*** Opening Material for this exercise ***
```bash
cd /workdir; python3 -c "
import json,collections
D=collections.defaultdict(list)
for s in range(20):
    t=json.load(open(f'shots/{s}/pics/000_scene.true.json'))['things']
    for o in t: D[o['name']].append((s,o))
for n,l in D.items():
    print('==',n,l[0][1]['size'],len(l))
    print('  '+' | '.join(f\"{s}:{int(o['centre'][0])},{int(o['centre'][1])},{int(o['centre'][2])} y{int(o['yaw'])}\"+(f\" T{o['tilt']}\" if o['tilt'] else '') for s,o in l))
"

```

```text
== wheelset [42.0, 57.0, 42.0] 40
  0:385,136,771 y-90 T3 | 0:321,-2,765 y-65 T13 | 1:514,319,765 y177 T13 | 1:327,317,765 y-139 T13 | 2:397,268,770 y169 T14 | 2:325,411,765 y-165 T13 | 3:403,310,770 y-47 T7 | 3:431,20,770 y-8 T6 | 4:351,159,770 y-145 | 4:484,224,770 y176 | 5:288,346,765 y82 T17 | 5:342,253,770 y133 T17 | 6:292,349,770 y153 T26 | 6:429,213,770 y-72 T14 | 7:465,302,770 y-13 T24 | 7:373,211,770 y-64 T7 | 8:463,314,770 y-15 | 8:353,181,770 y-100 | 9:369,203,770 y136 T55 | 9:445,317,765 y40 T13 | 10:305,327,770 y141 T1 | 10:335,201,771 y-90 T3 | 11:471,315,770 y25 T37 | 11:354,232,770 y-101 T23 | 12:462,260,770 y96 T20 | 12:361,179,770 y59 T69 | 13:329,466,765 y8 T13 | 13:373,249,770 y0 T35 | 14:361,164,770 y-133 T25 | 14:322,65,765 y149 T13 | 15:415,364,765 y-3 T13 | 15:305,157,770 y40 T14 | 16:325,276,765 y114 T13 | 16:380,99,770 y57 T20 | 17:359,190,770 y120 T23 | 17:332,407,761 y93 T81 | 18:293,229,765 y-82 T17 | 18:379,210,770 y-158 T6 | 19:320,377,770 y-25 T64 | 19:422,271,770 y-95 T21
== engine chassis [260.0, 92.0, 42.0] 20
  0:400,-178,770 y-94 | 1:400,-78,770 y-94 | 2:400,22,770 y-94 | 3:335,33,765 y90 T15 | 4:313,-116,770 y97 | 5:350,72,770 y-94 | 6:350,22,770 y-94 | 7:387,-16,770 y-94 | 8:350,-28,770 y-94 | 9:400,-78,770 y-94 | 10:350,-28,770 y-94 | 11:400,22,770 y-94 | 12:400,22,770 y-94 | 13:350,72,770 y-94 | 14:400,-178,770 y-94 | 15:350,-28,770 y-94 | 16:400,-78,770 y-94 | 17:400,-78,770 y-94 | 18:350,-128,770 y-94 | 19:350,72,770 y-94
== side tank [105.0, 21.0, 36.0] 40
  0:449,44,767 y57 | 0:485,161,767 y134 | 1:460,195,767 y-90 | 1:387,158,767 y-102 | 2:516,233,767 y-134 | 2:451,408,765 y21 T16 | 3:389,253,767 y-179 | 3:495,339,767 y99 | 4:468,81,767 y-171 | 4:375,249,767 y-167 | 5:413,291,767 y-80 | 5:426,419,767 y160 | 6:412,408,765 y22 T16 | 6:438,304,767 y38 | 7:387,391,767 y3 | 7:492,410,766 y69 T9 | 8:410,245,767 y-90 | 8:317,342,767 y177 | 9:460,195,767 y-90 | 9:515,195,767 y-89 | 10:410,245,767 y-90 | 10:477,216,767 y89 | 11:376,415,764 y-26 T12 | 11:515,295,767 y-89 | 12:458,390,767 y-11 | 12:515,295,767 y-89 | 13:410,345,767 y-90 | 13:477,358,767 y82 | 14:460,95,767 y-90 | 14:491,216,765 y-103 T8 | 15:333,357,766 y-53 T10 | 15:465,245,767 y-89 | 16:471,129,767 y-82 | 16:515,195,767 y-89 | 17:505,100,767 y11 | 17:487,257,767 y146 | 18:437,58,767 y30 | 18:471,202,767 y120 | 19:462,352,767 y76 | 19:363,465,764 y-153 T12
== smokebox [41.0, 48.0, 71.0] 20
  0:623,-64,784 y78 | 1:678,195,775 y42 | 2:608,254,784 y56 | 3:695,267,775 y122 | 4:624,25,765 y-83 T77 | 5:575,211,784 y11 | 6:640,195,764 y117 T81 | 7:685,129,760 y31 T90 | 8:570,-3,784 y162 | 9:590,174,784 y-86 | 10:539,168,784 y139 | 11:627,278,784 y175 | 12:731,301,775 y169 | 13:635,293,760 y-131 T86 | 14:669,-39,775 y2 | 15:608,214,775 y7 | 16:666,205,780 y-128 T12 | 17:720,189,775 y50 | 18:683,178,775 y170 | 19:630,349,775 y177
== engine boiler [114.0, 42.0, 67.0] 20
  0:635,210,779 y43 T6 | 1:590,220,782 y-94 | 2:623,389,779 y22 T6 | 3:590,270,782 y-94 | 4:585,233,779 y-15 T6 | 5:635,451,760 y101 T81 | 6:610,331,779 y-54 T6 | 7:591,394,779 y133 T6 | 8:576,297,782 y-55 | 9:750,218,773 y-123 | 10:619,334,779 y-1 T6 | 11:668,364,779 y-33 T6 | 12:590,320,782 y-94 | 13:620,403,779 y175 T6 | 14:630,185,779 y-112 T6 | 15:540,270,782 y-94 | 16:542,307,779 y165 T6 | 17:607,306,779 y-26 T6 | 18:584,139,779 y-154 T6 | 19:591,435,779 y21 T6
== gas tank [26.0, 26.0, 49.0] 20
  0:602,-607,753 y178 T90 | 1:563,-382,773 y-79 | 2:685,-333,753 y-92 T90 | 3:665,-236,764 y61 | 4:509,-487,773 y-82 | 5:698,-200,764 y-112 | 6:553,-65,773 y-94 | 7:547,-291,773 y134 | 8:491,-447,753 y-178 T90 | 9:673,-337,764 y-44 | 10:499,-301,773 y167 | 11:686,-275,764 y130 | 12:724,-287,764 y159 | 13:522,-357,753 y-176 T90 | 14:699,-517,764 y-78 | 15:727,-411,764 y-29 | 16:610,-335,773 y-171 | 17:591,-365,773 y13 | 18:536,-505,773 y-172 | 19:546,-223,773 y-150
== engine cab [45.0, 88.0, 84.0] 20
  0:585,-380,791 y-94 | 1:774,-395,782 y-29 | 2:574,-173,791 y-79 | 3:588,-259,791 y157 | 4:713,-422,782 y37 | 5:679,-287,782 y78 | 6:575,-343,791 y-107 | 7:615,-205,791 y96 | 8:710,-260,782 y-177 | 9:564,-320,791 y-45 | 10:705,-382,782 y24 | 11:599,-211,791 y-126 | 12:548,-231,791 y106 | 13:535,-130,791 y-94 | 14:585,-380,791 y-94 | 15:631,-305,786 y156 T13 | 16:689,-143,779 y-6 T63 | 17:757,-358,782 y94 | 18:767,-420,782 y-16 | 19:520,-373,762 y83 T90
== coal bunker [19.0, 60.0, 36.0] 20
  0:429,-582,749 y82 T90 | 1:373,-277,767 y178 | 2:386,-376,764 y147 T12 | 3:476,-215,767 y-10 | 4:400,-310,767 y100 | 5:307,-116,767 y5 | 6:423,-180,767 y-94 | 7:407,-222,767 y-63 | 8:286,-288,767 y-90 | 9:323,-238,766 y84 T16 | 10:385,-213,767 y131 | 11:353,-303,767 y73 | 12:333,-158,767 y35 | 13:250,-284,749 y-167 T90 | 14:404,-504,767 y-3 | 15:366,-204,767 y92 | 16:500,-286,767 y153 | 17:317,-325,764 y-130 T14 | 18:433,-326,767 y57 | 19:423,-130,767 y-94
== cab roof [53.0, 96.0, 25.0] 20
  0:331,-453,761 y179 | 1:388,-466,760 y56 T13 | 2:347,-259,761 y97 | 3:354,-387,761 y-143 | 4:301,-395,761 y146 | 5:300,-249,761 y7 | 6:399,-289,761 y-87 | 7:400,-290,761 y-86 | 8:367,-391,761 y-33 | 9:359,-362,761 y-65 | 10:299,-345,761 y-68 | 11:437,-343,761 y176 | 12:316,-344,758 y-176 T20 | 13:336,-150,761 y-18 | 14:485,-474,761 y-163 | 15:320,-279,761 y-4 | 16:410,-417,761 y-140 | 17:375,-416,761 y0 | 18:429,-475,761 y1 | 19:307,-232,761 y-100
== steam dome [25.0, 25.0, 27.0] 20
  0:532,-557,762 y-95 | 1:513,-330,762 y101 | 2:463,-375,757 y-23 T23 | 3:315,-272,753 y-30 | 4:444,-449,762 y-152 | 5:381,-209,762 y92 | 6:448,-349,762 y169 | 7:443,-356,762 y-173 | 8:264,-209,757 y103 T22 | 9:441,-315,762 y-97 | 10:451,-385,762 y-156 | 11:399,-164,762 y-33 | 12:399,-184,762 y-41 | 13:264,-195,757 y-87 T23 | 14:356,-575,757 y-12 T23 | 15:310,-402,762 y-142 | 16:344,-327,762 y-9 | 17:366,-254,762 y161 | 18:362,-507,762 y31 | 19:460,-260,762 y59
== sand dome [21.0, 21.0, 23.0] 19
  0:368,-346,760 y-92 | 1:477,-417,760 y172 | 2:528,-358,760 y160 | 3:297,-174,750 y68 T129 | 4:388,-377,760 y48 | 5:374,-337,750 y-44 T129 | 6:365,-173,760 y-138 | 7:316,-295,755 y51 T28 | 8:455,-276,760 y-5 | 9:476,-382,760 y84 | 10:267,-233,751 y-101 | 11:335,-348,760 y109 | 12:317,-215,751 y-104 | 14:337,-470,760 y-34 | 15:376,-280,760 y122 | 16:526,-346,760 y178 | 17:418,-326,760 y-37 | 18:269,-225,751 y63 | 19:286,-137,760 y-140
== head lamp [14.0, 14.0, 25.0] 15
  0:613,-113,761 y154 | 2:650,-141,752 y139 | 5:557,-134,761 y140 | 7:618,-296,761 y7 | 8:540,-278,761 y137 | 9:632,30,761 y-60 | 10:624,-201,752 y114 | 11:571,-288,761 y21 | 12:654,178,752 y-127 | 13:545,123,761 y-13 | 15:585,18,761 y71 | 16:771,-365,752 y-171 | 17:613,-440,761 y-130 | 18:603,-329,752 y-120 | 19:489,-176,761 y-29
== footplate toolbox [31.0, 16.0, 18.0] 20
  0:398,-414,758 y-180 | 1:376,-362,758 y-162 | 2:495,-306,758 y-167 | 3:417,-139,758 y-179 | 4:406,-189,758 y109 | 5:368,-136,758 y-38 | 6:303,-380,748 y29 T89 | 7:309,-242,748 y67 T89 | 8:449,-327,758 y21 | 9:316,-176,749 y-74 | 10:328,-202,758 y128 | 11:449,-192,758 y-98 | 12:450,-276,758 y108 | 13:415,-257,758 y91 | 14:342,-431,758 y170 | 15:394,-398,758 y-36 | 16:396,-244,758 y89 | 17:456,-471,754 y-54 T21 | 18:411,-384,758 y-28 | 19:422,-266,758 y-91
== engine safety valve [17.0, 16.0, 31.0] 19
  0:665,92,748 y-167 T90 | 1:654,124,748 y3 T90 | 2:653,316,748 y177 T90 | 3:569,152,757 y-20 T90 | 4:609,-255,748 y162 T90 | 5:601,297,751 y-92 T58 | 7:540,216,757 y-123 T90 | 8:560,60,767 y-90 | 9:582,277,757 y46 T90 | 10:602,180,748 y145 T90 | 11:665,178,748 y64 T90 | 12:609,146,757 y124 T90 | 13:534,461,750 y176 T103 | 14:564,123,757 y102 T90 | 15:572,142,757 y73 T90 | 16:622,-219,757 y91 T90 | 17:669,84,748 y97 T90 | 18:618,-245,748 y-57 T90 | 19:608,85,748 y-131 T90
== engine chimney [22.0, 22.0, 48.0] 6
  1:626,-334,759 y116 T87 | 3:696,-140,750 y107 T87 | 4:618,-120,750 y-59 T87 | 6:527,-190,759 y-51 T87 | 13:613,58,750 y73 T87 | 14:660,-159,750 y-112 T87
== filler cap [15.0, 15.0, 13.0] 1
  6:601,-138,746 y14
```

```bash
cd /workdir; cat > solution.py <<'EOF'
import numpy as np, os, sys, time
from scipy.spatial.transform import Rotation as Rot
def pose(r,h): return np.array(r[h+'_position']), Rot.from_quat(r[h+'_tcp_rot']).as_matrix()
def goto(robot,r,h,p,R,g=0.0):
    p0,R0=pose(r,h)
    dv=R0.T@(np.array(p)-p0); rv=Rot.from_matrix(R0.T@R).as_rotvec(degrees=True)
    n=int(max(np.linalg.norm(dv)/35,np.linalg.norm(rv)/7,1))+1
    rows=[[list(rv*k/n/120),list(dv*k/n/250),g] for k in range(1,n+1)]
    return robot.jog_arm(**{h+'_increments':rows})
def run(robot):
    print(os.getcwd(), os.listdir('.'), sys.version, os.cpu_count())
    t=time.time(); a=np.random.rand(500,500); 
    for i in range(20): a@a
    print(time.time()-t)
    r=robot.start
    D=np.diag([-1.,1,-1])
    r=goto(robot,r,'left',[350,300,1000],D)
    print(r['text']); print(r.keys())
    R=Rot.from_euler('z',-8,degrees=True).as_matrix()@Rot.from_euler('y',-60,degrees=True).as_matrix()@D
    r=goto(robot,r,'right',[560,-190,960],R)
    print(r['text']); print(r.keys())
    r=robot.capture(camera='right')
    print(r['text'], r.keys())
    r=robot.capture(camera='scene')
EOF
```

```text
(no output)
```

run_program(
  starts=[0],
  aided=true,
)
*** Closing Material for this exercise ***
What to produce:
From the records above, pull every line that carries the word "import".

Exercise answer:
import json,collections
import numpy as np, os, sys, time
from scipy.spatial.transform import Rotation as Rot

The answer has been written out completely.